Dans la presse également, les consultations à venir en Catalogne et au Kurdistan.

Oui, la Catalogne d’abord, dont les habitants sont appelés aux urnes dans une semaine pour un référendum d’autodétermination interdit par Madrid. Dossier dans LaCroix qui pose la question de l’identité catalane.
"Voter ‘oui’ ne fait pas de nous des identitaires, se défend un jeune Barcelonais, nous ne rejetons pas les autres mais nous voulons plus d’autonomie parce que les institutions espagnoles ne fonctionnent pas et surtout ne nous représentent pas". Sur le port de Barcelone, Joan San Marti, 50 ans et catalan sur plusieurs générations résume : "c’est un conflit entre l’héritage franquiste, incarné par la droite au pouvoir à Madrid, et un peuple lié par une langue, une appartenance à la Méditerranée et une envie d’Europe. Madrid, dit-il, c’est l’antithèse de ce que nous sommes".

Une situation qui trouve un écho 4.000 kilomètres plus loin. En l’occurrence à Erbil, au Kurdistan irakien où les habitants sont appelés aux urnes aujourd’hui pour décider de l’indépendance de la région.
C’est aussi la photo du jour choisie par La Voix du Nord, où l’on voit un groupe de femmes manifester, se tenant par la main et agitant les drapeaux rouges, blancs et verts du Kurdistan ou les portants noués sur les épaules.
"L’issue positive ne fait aucun doute, écrit Thierry Oberlé dans le Figaro qui rappelle qu’en 1920, les Alliés avaient fait aux Kurdes la promesse de leur octroyer un état indépendant. Un projet enterré trois ans plus tard par la Société des Nations. "C’est ce vieux rêve qu’agite Massoud Barzani, chef du Kurdistan irakien, pour qui le moment est venu d’engranger les dividendes de la guerre menée par ses peshmergas contre l’État Islamique. Sauf que cette revendication a peu de chance d’être entendue : Bagdad menace "d’une action militaire", et l’Iran et la Turquie sont contre le référendum. Tous craignent l’éruption de guerres civiles.

Enfin, comment s’exprimer en démocratie. Aux États-Unis, ça passe désormais par le fait de mettre un genou à terre.
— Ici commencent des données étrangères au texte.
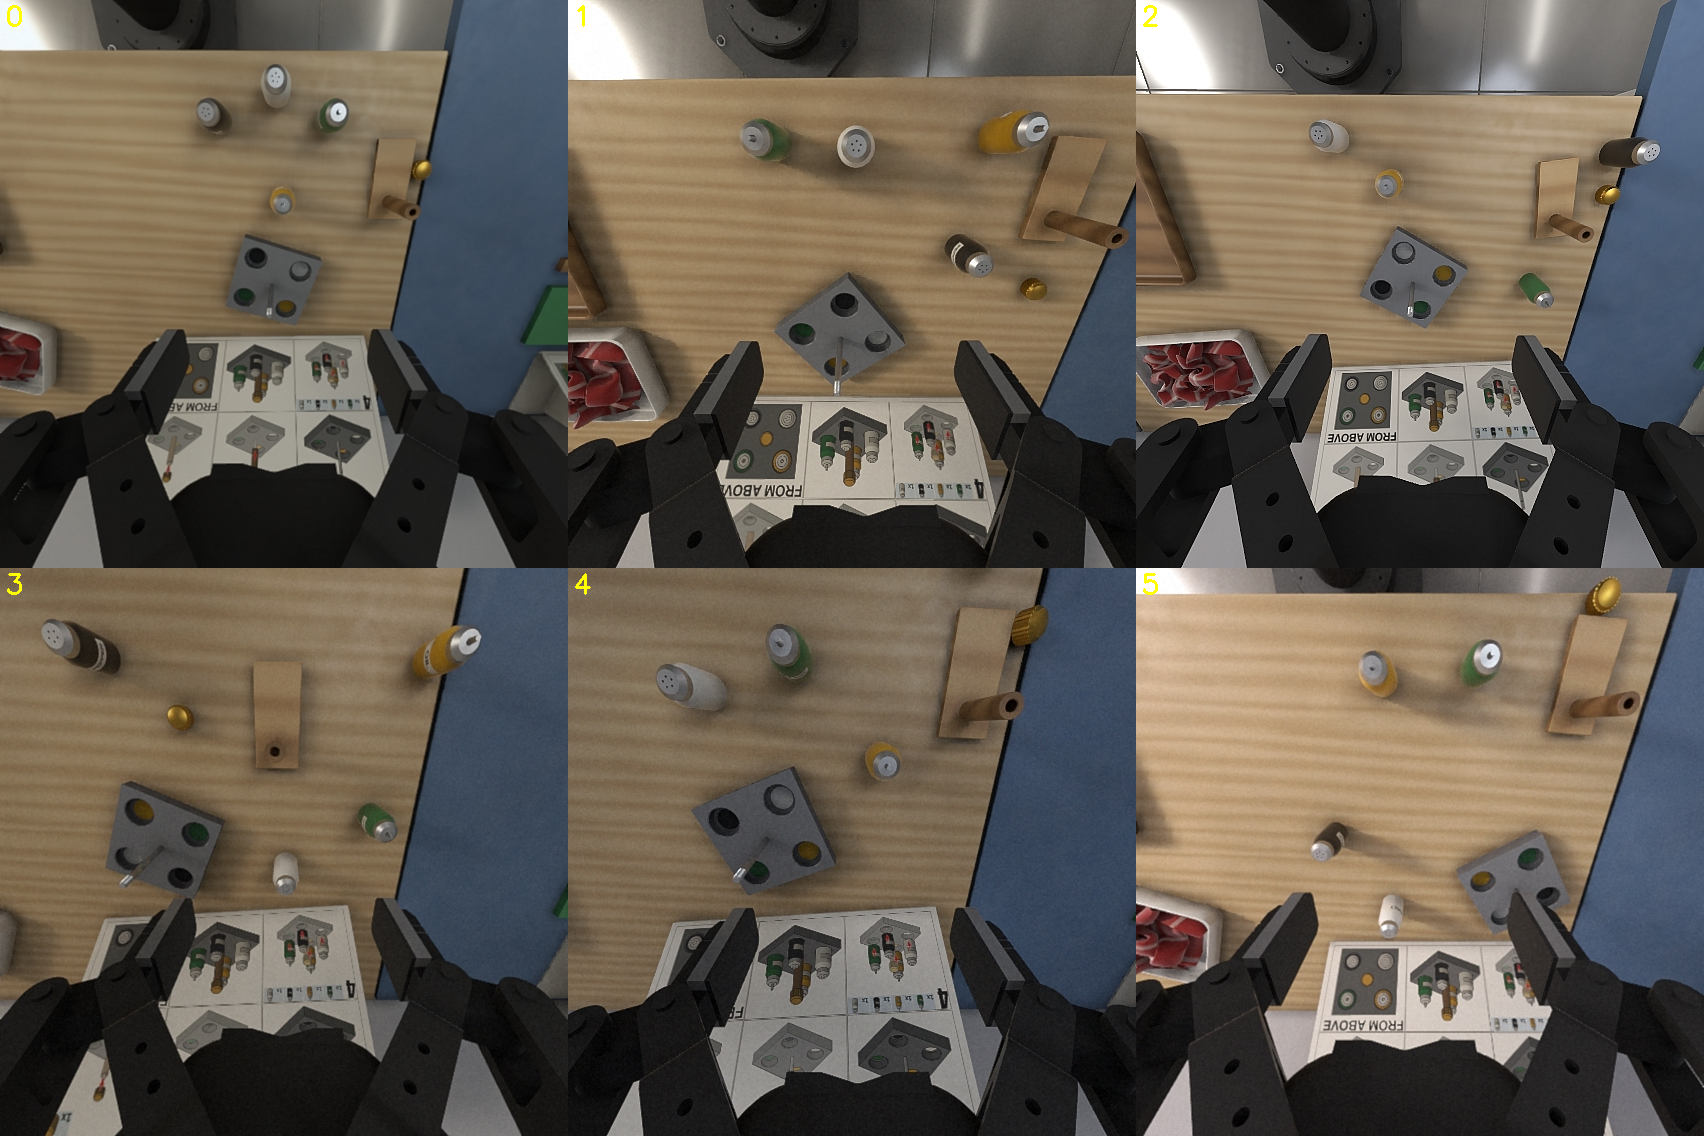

C’est LE geste d’insoumission du week-end. On a pu le voir notamment dans les stades de foot américain, en signe de protestation contre Donald Trump.
Pour comprendre, il faut remonter un an en arrière, lorsque Colin Kaepernick, l’ex-quaterback star des Forty Nine-ers de San Francisco s’est agenouillé pendant l’hymne américain d’avant match, il a expliqué vouloir dénoncer les violences policières. Et depuis, d’autre ont réitéré ce geste. Ce qui a visiblement rendu hystérique Donald Trump. "A la sortie d’un meeting, raconte l’Équipe, le président a tout simplement traité les joueurs de "son of a bitch", incitant les entraineurs à les virer. Résultat : une épidémie de genoux à terre pour les matches du week-end, joueurs et dirigeants, une centaine au total, précise le journal. "La nouveauté c’est que les soutiens de Trump se désolidarise, comme l’ancien entraineur, Rex Ryan, "c’est épouvantable dit-il, je l’ai soutenu, mais ces mots ne représentent pas les joueurs que je croise au vestiaire, aujourd’hui je me retrouve associé à Trump mais je n’ai pas signé pour ça".
Une contagion de genoux à terre qui dépasse le foot américain puisque d’après le Parisien, le chanteur Stevie Wonder a fait le même geste samedi lors d’un concert « ce soir je m’agenouille pour l’Amérique et contre la pauvreté".

De quoi rappeler que si la démocratie passe par les urnes, elle permet aussi la liberté d’expression dans la rue, dans les stades et les salles de concert.